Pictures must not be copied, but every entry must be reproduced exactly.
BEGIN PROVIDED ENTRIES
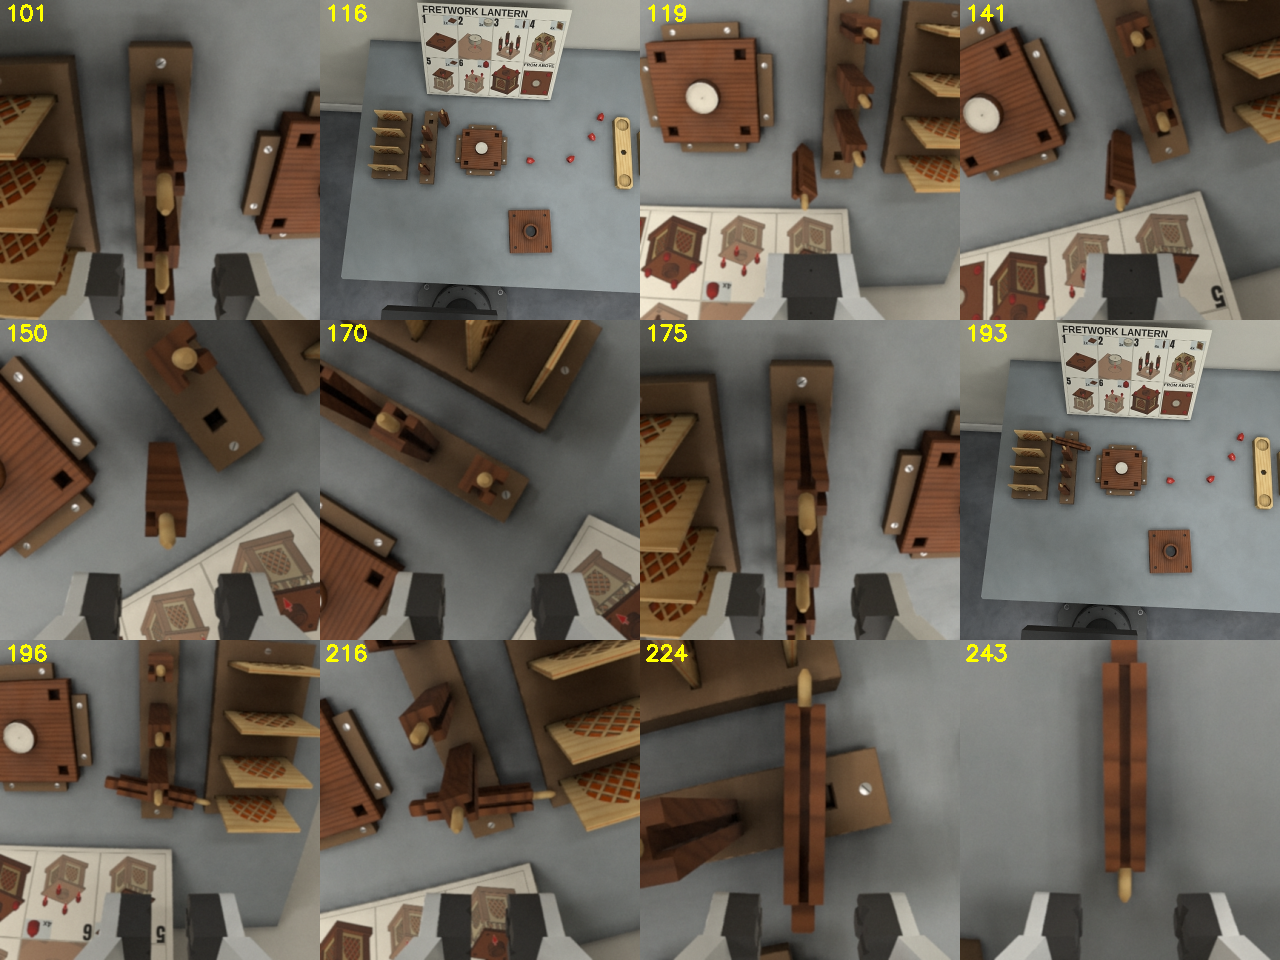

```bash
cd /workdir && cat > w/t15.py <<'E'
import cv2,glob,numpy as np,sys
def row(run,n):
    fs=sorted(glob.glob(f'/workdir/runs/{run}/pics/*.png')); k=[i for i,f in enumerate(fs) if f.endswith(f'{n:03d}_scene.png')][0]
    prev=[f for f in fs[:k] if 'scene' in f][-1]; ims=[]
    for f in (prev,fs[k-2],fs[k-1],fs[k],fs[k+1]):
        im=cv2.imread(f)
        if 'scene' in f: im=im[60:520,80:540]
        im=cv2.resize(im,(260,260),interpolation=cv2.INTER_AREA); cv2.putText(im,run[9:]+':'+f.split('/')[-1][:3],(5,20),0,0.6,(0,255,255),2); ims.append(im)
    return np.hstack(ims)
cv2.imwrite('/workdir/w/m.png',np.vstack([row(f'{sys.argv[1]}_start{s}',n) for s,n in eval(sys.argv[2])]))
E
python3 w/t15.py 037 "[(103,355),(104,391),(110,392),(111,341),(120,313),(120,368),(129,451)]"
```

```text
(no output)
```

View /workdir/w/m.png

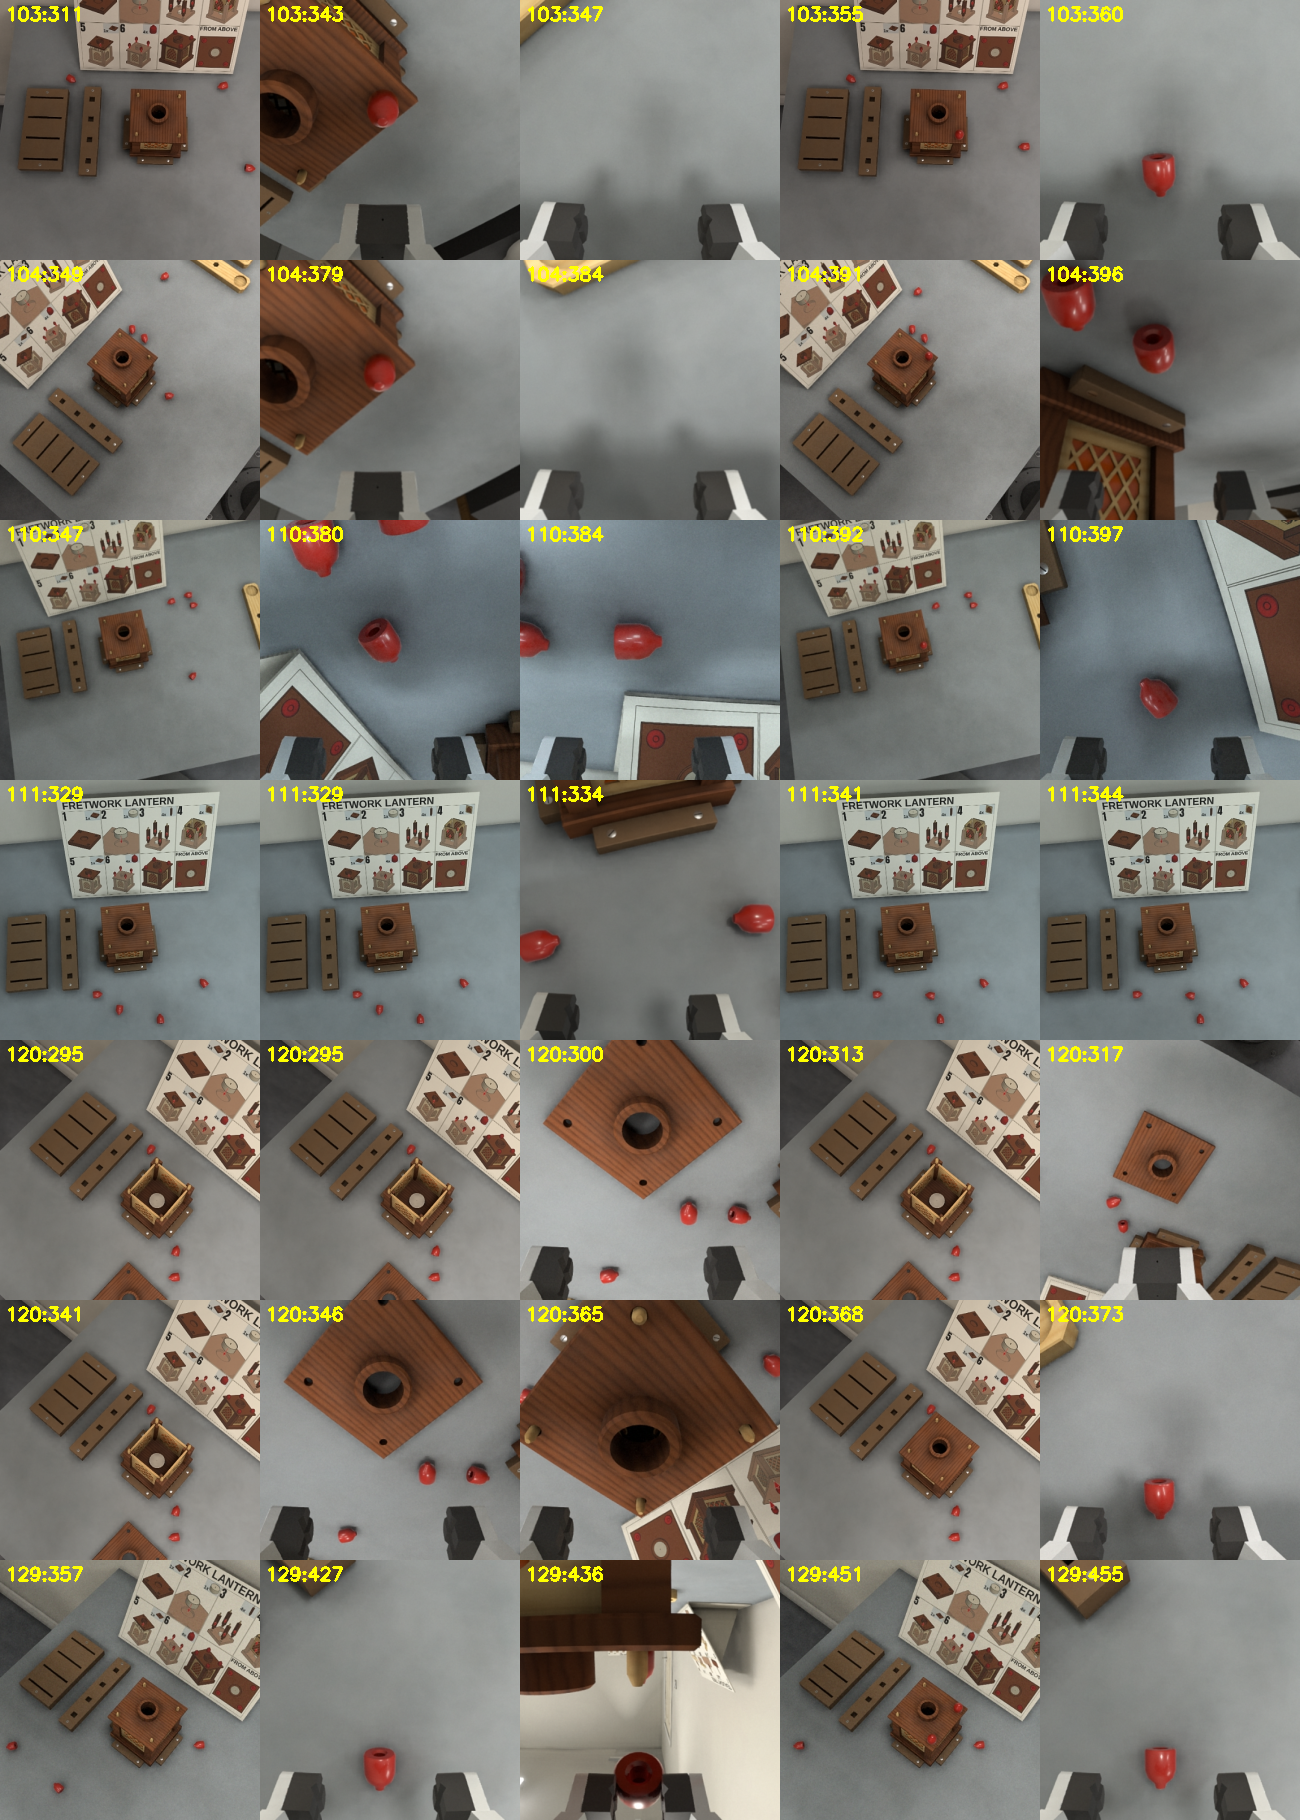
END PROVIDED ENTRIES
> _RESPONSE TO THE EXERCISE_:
```bash
cd /workdir && cat > w/t15.py <<'E'
import cv2,glob,numpy as np,sys
def row(run,n):
    fs=sorted(glob.glob(f'/workdir/runs/{run}/pics/*.png')); k=[i for i,f in enumerate(fs) if f.endswith(f'{n:03d}_scene.png')][0]
    prev=[f for f in fs[:k] if 'scene' in f][-1]; ims=[]
    for f in (prev,fs[k-2],fs[k-1],fs[k],fs[k+1]):
        im=cv2.imread(f)
        if 'scene' in f: im=im[60:520,80:540]
        im=cv2.resize(im,(260,260),interpolation=cv2.INTER_AREA); cv2.putText(im,run[9:]+':'+f.split('/')[-1][:3],(5,20),0,0.6,(0,255,255),2); ims.append(im)
    return np.hstack(ims)
cv2.imwrite('/workdir/w/m.png',np.vstack([row(f'{sys.argv[1]}_start{s}',n) for s,n in eval(sys.argv[2])]))
E
python3 w/t15.py 037 "[(103,355),(104,391),(110,392),(111,341),(120,313),(120,368),(129,451)]"
```

```text
(no output)
```

View /workdir/w/m.png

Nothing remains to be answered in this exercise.